Because we engage and fight back on behalf of our clients, instead of routinely caving-in and entering guilty pleas, we have had a measure of success in shaping up the law which is by no means clear or fair.
A case in point is that in its eagerness to criminalize MARPOL – something that this Convention does not contemplate – the U.S. Coast Guard has written regulations which on occasion have been stretched to the breaking point by government prosecutors in order to obtain convictions. For example, the regulation under 33 C.F.R. § 151.25(j) was being used routinely as the predicate for criminal indictments of chief engineers, the owners of the vessel. and its managers.

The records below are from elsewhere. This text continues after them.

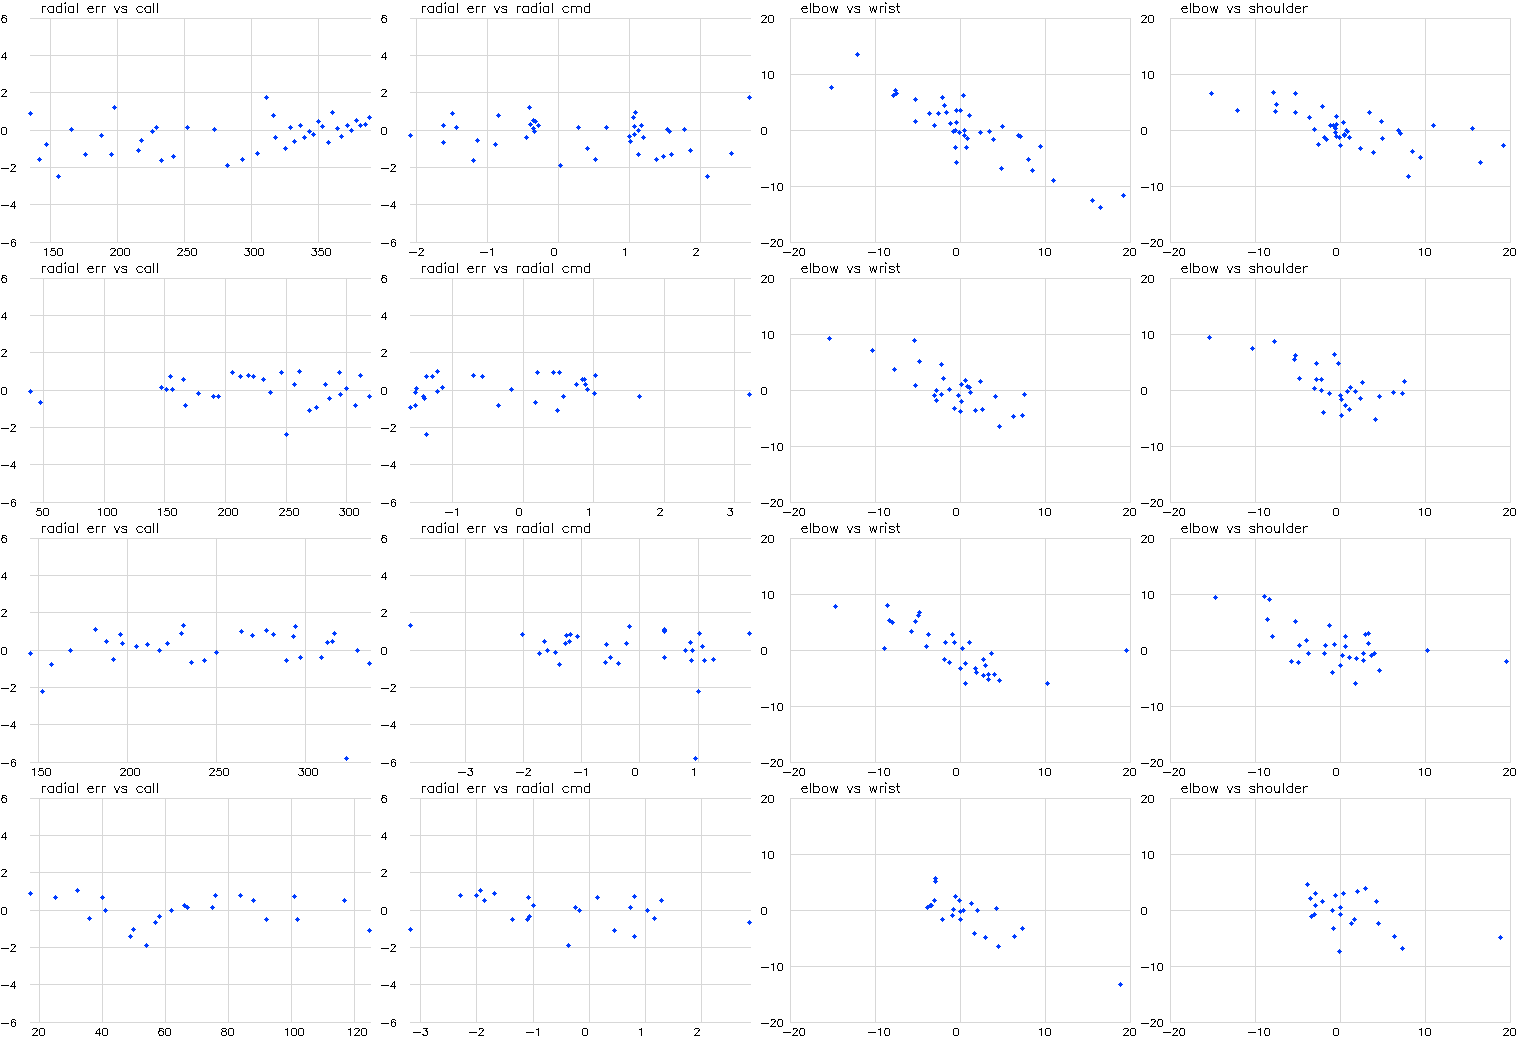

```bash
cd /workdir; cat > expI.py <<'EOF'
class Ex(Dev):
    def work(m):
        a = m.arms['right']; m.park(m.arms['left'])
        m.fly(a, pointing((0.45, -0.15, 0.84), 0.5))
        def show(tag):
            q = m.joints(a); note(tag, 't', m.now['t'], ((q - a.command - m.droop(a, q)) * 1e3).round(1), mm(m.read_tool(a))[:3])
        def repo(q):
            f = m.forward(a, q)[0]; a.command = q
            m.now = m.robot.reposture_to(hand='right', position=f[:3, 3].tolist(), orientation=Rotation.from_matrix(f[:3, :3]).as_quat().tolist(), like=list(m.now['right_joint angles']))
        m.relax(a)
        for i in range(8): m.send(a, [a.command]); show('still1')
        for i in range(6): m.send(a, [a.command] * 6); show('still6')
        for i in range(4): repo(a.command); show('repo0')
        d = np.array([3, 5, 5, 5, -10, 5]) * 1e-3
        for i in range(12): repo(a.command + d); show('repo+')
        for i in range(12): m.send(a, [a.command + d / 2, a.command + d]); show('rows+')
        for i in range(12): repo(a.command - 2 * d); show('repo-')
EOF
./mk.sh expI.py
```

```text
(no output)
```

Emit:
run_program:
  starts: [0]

The regulation provides:
“The master or other person having charge of a ship required to keep an Oil Record Book shall be responsible for the maintenance of such record”
This regulation was at the core of the indictment of a Greek chief engineer of a Marshal Islands flagged vessel for violation of APPS. At the trial, after the close of the government’s case we moved to dismiss the charge and acquit the defendant. Our argument was a simple one. The chief engineer was neither the master nor a person in charge of the vessel, therefore he could not be held responsible for the maintenance of the oil record book for entries that he made while the ship was sailing outside the jurisdiction of the United States. His making of these allegedly false entries were acts committed on the high seas, outside of the jurisdiction of the United States. A state can criminally prosecute only for acts committed within its territorial jurisdiction. The judge denied the motion and the case went to the jury. They returned a guilty verdict.
We appealed the conviction to the Fifth Circuit Court of Appeals and we prevailed. The Court agreed with us and held.
“Chief engineers on foreign-flagged vessels cannot, however, be prosecuted simply for having previously failed to maintain an oil record book once a ship enters U.S. waters, since 33 C.F.R. § 151.25 assigns that duty explicitly and exclusively to the “master or other person having charge of the ship.” United States v. Fafalios, 817 F.3d 155, 162 (5th Cir. 2016)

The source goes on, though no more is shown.